Tengo la impresión de que TODO está descansando pacientemente. De que todo está esperando su turno durante años para levantar un día su mano y estallar en un golpe seco y álgido al unísono.

Hoy es uno de esos días donde uno se proyecta en la mirada de un hombre mayor, cataliza su serenidad y asiente, se marcha, hace de rogar a las violentas consecuencias que con su suciedad han empapado a otros pero no calan. No estoy seguro de si llevo traje y ese sudor, esa sangre, esa mezcla de pasión y entrañas que ha reventado, ese lagrimal áspero y de aluminio, me ha cubierto de una gran bola de mierda como diría un escritor maldito.

Él también diría que, solamente y durante años, nunca se había dado cuenta de que la costa no era bonita un lluvioso enero, sino hubiera reparado por él un niño que apenas levantaba dos palmos del suelo y tiraba de su mano huesuda inquieto y vivaz en sus primeros pasos por el mundo.
Siempre hay niños que tienen el temor de que oscurezca. Que la loma de luces contraídas les lleve a granjas desconocidas en pleno campo, les dejen sin la sonrisa perfecta paterna, sin la pasión irreverente y ociosa del calor en invierno y les arranquen los órganos los duendes de la edad temprana para hacerse collares de estaño con la luna.

--

Gracias al odio.

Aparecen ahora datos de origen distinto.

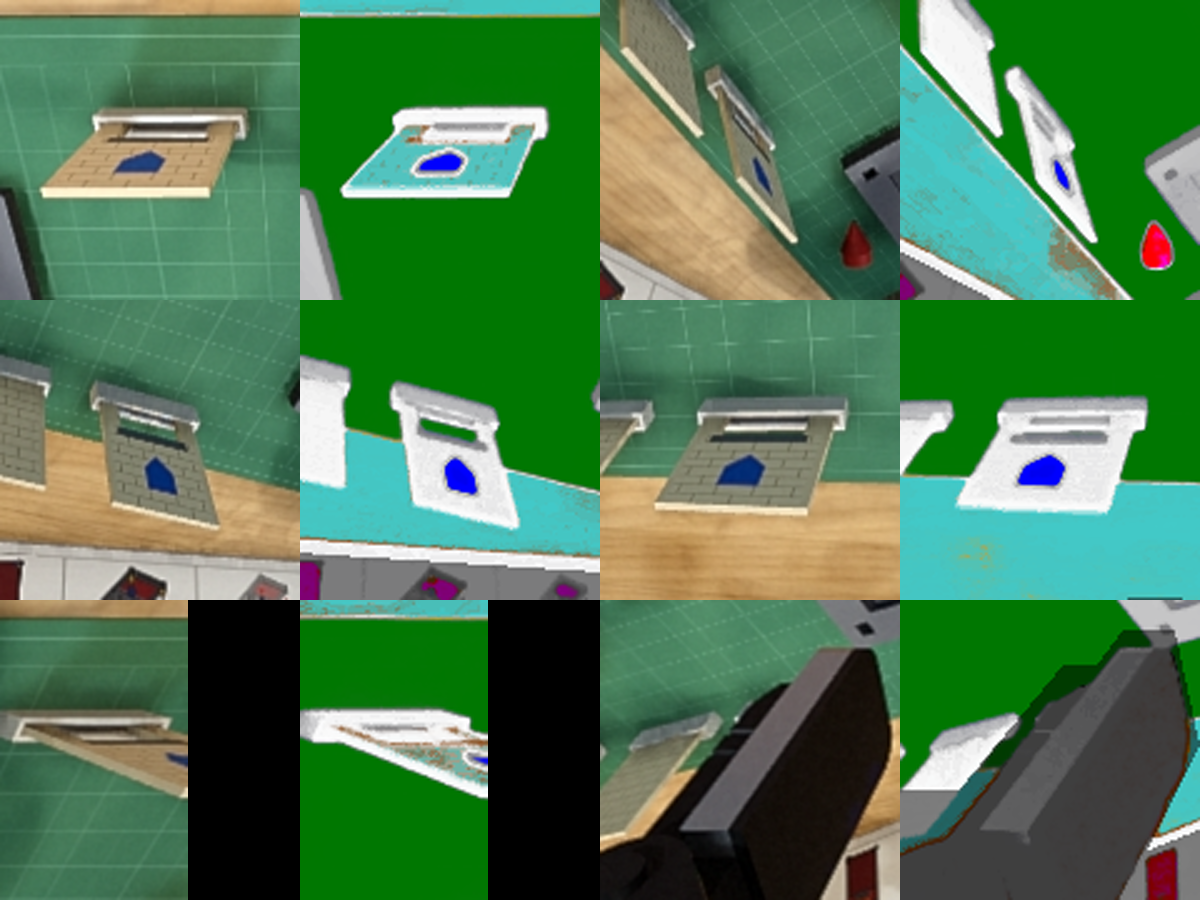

Gracias al rencor. Gracias a la vehemencia, gracias a la tierra baldía y arrasada. A los años, a los tuyos. Gracias a la cánula que me da las calles rotas de cosas sin vida. Gracias al embrión lazo de la muerte del poeta y su silencio, que no ha traído el humo de la demencia en ceniza de los altos hornos donde la calavera se arromolina al galope y no ha dado todavía la muerte a mis poemas.